Das einzige Grün, das uns in winterlichen Laubwäldern manchmal begegnet, ist das der immergrünen Mistel, welche auf Laubbäumen als Schmarotzer wächst. Es ist verständlich, dass der eigenartige kugelige Strauch mit den lanzettförmigen Blättern und erbsengroßen weißen Beeren, der auf den Bäumen oft wie ein großes Vogelnest erscheint, schon seit den Zeiten der alten Griechen und Germanen die Aufmerksamkeit auf sich gelenkt hat und zu allerlei Heil- und Zauberhandlungen gebraucht wurde, die bis in unsere Zeit herein nachwirken, so z.B. in England als unentbehrlicher Festschmuck zu Weihnachten und Neujahr.
Die Nachprüfung der alten Empfehlungen durch die moderne Pharmakologie hat den Heilinstinkt der Naturvölker in vielen Punkten bestätigt. In erster Linie wirkt die Mistel auf den Bluthochdruck und alle damit verbundenen Beschwerden wie Schwindel, Kopfschmerzen und nervöse Reizbarkeit. Auch manche Kreislaufstörungen und Beschwerden der Wechseljahre werden günstig beeinflusst. Sicher ist, dass sie in zahlreichen Fällen von Kinderkrämpfen und Epilepsie, sowie bei Blutungen geholfen hat, doch gibt es hier bessere Mittel, und man sollte bei solchen ernsteren Leiden sich nicht auf Hausmittel verlassen, sondern einen Arzt zuziehen.
Die Mistel ist in neuester Zeit zu einer der großen Hoffnungen für die Bekämpfung des Krebses geworden. Wenn sich die Hinweise bestätigen sollten, die der hellsichtige Geistesforscher Dr. Rudolf Steiner in den letzten Jahren seines Lebens bezüglich der Krebsbehandlung mit Mistelpräparaten gegeben hat, dann würde die Mistel in die Reihe der ganz großen Heilmittel aufrücken. Tatsächlich bestehen auffallende Parallelen beim Wachstum der Mistel und des Krebses, und oft schon hat die Natur und durch solche Zeichen Wanke für Heilwirkungen gegeben. Die Versuche mit Mistelpräparaten bei Krebs sind noch im Gang und haben zunächst bei den Vorstadien des Krebses ermutigende Erfolge gezeitigt.
Alle diese medizinischen Erfahrungen deuten darauf hin, dass die Mistel in erster Linie ein Nervenmittel ist.
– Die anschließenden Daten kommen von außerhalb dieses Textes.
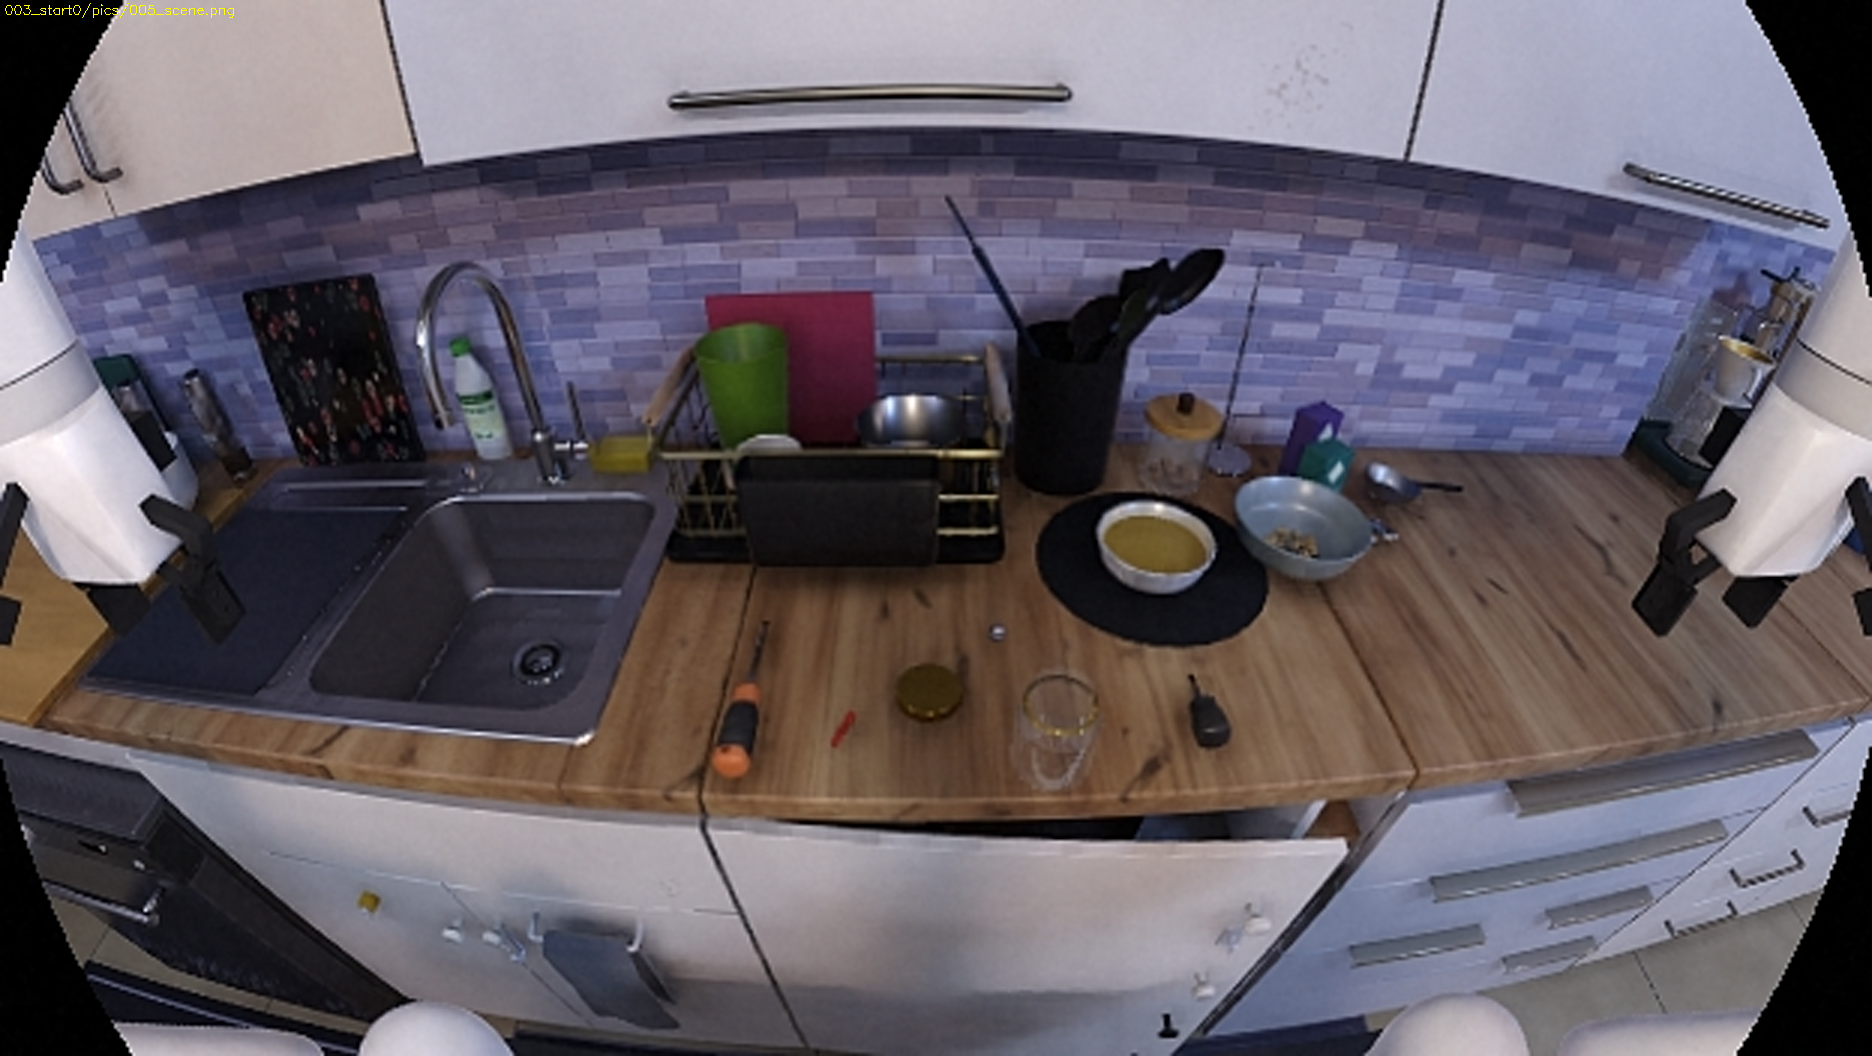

In unserer Zeit des übermäßigen Nervenverbrauchs dürfte es daher auf jeden Fall empfehlenswert sein, mehrmals im Jahr die Zauberkräfte der Mistel auf sich wirken zu lassen und dadurch das Nervensystem ganz allgemein zu stärken, um den genannten Krankheiten vorzubeugen.
Man verwendet zu einer solchen Kur die getrockneten fein geschnittenen Blätter und Zweige der Mistel (in Apotheken und Drogerien), übergießt etwa 30 gr. davon mit 1 Liter kochenden Wassers zum Tee und trinkt davon täglich 2-3 Tassen mehrere Wochen lang. Ähnliche Dienste tut das ebenfalls aus Zweigen und Blättern hergestellte Mistelpulver, von dem man dreimal täglich eine Messerspitze voll nimmt. Will man mehr auf Frauenleiden wirken, dann mischt man den Mistel-Tee mit gleichen Teilen Zinnkraut und Hirtentäschel. Bei Krämpfen gibt man gleiche Teile Mistel- und Baldrian-Tee.